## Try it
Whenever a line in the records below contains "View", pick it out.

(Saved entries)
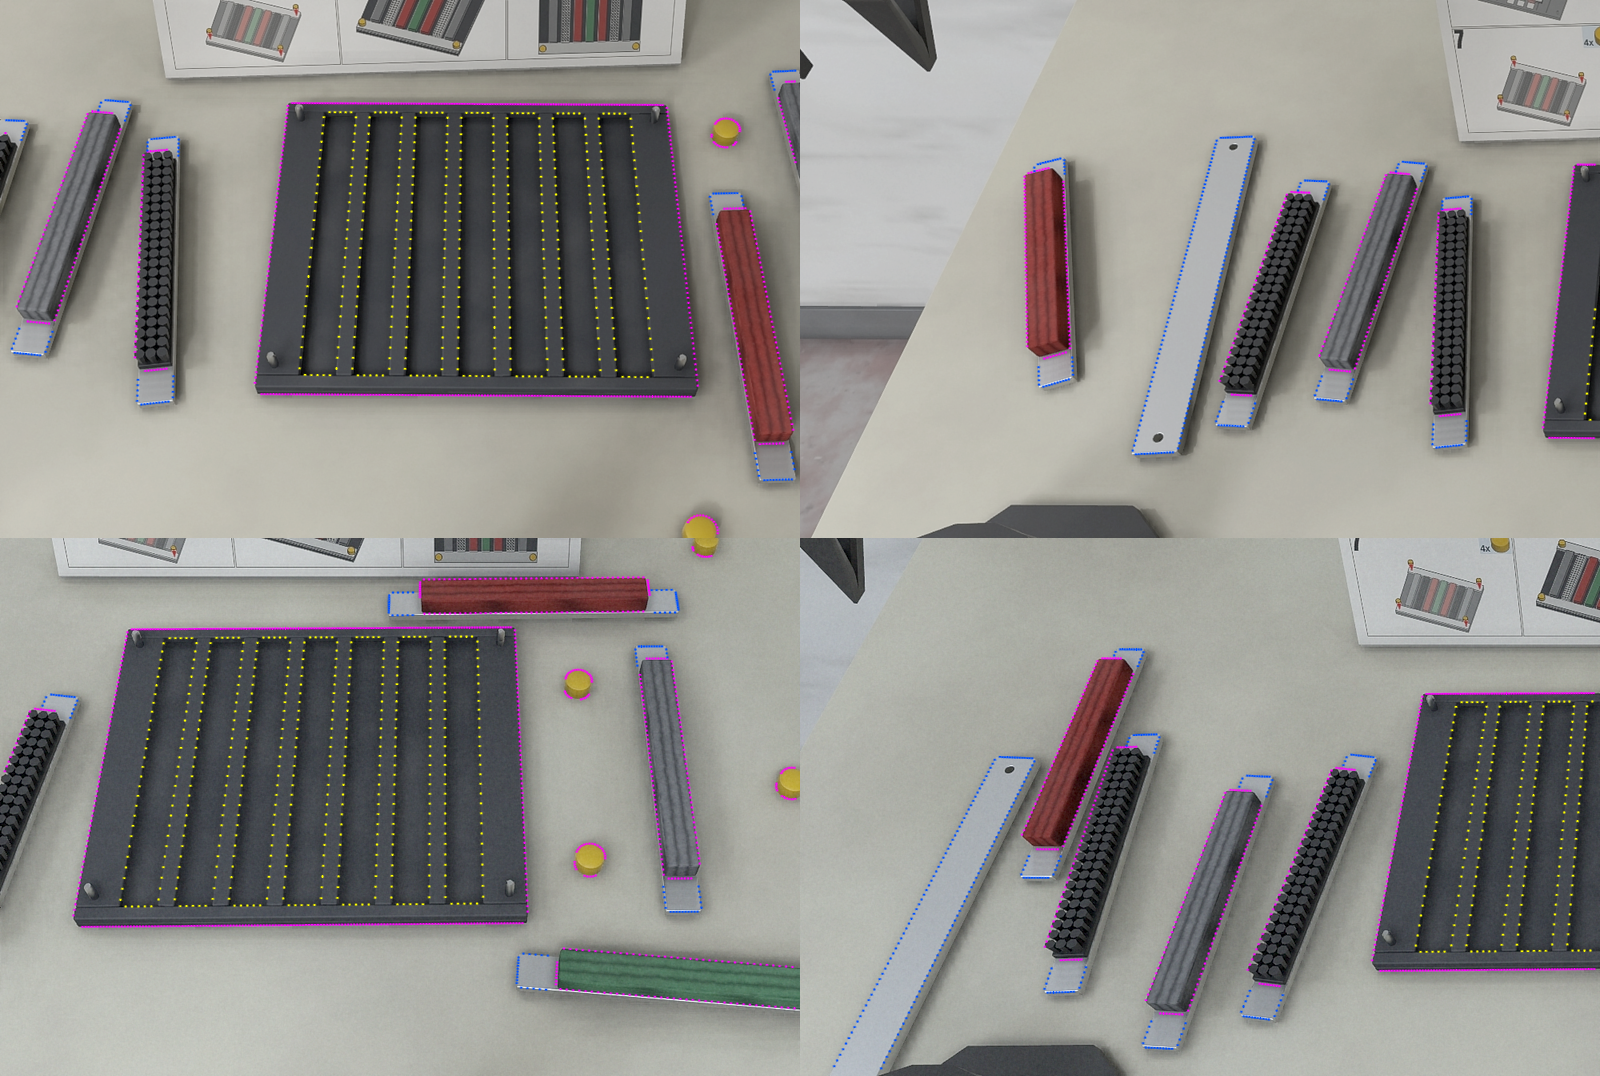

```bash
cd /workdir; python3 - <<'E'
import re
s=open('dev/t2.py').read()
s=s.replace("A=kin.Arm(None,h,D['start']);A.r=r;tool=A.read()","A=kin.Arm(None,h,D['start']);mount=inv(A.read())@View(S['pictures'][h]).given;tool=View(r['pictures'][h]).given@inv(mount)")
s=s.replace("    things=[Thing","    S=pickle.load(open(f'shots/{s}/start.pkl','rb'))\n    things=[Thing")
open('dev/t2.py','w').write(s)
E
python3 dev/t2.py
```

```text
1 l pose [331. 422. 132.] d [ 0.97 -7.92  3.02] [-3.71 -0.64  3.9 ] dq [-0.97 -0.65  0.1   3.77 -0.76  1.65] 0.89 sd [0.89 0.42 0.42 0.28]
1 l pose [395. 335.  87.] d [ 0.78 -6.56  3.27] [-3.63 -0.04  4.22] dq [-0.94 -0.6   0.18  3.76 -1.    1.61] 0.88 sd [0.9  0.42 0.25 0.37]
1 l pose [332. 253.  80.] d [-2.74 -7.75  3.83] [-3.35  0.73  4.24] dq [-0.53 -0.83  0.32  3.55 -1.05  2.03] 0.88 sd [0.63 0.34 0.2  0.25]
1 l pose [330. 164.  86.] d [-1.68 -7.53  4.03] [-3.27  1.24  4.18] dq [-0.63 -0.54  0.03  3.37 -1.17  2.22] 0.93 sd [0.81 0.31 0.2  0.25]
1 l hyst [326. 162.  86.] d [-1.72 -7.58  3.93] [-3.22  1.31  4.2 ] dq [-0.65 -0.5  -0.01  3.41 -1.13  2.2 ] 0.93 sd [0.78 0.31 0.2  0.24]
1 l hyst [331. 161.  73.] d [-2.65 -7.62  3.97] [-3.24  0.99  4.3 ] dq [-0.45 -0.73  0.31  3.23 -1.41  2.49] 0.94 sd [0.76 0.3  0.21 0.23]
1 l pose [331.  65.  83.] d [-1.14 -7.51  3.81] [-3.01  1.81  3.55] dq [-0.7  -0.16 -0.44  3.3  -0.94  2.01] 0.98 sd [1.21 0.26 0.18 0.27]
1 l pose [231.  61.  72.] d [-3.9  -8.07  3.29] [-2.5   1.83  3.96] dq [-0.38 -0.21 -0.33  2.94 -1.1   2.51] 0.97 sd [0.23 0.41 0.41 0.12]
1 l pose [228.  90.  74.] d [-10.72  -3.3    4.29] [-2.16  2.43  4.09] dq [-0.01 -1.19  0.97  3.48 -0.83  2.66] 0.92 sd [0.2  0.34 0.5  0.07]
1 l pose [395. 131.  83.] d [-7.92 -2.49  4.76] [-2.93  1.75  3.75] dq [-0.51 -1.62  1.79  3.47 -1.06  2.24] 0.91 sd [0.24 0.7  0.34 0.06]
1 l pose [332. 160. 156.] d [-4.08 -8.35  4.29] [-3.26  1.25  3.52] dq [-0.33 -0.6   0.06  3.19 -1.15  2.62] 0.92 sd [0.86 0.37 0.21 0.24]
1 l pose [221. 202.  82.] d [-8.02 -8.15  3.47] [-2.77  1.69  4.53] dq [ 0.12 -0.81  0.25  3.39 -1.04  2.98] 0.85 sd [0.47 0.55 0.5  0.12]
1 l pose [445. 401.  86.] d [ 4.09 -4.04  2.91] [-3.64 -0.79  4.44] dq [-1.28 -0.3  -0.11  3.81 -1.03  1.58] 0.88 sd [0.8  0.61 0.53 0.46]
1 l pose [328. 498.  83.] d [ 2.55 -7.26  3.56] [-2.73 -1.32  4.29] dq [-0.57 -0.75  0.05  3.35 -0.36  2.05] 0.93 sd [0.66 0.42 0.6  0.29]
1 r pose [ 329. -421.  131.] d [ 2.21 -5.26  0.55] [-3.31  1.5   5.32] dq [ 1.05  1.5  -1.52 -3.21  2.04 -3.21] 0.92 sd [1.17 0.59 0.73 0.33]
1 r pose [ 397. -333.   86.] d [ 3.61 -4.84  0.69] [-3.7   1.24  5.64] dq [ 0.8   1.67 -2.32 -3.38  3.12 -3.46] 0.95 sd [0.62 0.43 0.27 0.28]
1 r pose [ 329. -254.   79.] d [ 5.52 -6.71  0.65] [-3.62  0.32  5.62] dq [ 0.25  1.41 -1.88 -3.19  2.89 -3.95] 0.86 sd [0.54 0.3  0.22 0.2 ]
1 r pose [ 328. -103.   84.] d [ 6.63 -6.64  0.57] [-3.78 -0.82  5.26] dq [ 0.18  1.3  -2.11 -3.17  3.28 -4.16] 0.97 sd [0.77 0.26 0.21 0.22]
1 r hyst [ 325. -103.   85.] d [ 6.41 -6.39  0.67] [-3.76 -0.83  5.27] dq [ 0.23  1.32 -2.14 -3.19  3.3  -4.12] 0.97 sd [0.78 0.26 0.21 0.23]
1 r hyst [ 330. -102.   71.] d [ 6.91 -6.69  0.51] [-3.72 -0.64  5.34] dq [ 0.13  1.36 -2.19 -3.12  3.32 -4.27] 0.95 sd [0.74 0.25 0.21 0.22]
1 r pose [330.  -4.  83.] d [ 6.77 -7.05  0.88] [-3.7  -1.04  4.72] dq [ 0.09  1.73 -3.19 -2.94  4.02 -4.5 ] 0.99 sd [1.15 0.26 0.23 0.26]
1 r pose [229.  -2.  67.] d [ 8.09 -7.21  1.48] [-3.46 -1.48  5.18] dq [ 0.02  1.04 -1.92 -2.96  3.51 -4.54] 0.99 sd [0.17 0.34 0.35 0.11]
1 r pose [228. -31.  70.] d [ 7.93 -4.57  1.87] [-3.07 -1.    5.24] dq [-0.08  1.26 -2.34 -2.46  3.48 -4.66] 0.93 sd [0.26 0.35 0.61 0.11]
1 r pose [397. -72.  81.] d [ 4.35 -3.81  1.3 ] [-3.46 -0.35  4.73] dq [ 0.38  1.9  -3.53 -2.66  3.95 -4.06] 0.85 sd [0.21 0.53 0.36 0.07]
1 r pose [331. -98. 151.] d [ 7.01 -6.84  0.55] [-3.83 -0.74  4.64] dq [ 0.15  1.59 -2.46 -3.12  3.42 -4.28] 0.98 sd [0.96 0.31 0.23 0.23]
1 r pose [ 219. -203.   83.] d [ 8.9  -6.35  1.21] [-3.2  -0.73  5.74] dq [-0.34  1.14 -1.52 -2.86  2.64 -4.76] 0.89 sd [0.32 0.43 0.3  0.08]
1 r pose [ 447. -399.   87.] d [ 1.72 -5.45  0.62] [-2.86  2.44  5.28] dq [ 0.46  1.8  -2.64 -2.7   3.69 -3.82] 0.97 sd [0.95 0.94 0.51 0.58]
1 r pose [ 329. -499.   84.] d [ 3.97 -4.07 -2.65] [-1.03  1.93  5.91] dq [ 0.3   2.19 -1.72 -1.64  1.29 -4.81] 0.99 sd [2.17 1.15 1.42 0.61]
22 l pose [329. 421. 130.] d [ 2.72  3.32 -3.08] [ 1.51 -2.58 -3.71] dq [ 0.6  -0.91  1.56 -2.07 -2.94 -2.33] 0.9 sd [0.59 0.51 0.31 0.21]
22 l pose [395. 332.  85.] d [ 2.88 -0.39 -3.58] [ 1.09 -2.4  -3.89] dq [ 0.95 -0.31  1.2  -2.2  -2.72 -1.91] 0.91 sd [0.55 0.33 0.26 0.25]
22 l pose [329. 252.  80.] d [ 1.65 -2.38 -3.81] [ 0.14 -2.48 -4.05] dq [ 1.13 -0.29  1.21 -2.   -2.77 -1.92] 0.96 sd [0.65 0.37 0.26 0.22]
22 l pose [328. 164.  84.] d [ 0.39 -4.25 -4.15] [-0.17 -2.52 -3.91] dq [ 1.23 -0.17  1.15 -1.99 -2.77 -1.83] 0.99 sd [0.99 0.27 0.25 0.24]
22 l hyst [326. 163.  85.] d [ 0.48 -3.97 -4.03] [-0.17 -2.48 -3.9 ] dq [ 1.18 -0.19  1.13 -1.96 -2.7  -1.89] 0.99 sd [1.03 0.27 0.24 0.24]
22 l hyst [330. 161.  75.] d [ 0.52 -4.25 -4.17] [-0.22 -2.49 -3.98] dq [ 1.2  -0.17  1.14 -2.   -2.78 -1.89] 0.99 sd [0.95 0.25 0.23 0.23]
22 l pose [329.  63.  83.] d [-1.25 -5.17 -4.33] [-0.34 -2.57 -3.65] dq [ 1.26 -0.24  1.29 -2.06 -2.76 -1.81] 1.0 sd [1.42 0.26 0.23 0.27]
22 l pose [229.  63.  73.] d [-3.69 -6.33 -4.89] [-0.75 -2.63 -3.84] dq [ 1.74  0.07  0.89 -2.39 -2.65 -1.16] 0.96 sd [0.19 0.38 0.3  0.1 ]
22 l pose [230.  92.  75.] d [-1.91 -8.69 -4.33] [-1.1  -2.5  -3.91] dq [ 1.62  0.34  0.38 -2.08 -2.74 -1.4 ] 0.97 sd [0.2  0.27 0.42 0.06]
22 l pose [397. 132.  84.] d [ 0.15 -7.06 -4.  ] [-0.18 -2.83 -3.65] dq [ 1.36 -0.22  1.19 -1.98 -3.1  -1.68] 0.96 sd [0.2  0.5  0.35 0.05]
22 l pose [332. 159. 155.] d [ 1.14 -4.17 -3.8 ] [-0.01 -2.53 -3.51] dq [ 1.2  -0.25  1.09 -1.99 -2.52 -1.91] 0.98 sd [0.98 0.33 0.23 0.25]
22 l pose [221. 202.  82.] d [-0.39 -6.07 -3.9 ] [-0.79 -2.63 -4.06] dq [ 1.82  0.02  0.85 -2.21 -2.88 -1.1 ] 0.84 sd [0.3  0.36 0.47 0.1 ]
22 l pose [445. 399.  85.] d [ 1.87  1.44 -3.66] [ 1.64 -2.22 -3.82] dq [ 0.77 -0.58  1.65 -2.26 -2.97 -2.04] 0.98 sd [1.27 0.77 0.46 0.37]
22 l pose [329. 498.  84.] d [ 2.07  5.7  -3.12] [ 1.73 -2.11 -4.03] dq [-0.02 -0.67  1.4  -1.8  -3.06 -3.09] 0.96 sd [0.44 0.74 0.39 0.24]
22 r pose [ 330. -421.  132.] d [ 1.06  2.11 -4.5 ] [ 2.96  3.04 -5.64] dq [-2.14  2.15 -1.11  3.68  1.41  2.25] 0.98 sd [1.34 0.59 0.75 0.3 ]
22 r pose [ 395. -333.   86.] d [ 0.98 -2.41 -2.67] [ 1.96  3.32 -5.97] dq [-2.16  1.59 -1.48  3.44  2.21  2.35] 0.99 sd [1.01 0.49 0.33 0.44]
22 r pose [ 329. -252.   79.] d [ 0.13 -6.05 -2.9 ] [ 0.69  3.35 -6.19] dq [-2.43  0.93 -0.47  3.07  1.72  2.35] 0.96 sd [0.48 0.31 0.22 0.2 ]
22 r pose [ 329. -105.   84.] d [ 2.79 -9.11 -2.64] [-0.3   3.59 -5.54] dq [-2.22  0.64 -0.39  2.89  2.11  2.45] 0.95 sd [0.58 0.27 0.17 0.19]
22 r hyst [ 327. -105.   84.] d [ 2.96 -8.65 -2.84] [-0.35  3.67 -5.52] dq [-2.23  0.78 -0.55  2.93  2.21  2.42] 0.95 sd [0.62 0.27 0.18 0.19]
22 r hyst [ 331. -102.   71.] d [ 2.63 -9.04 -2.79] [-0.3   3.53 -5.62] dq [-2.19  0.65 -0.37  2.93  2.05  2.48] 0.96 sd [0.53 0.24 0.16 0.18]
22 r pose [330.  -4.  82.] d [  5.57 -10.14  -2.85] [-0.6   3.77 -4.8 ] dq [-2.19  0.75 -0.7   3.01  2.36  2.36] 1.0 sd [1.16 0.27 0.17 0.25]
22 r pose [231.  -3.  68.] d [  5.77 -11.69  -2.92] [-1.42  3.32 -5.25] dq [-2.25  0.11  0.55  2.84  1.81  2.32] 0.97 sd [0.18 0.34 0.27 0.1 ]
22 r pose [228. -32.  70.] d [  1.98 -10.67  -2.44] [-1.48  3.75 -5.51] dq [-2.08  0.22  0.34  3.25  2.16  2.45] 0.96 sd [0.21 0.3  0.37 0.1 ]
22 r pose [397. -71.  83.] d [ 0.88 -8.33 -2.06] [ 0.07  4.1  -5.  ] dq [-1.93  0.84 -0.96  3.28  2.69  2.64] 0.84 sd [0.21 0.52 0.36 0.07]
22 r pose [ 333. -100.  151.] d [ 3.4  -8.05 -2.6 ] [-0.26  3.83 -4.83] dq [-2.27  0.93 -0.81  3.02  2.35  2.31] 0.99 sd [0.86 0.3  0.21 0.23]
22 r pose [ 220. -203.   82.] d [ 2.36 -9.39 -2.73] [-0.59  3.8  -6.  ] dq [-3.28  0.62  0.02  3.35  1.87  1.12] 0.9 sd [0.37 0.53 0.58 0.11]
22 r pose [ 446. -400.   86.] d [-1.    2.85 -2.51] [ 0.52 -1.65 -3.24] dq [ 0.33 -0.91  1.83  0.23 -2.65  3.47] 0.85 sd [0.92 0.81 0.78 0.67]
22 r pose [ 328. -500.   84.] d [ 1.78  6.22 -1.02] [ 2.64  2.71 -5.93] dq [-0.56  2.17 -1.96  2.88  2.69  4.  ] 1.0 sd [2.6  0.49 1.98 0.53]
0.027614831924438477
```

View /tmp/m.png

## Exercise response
s=s.replace("A=kin.Arm(None,h,D['start']);A.r=r;tool=A.read()","A=kin.Arm(None,h,D['start']);mount=inv(A.read())@View(S['pictures'][h]).given;tool=View(r['pictures'][h]).given@inv(mount)")
View /tmp/m.png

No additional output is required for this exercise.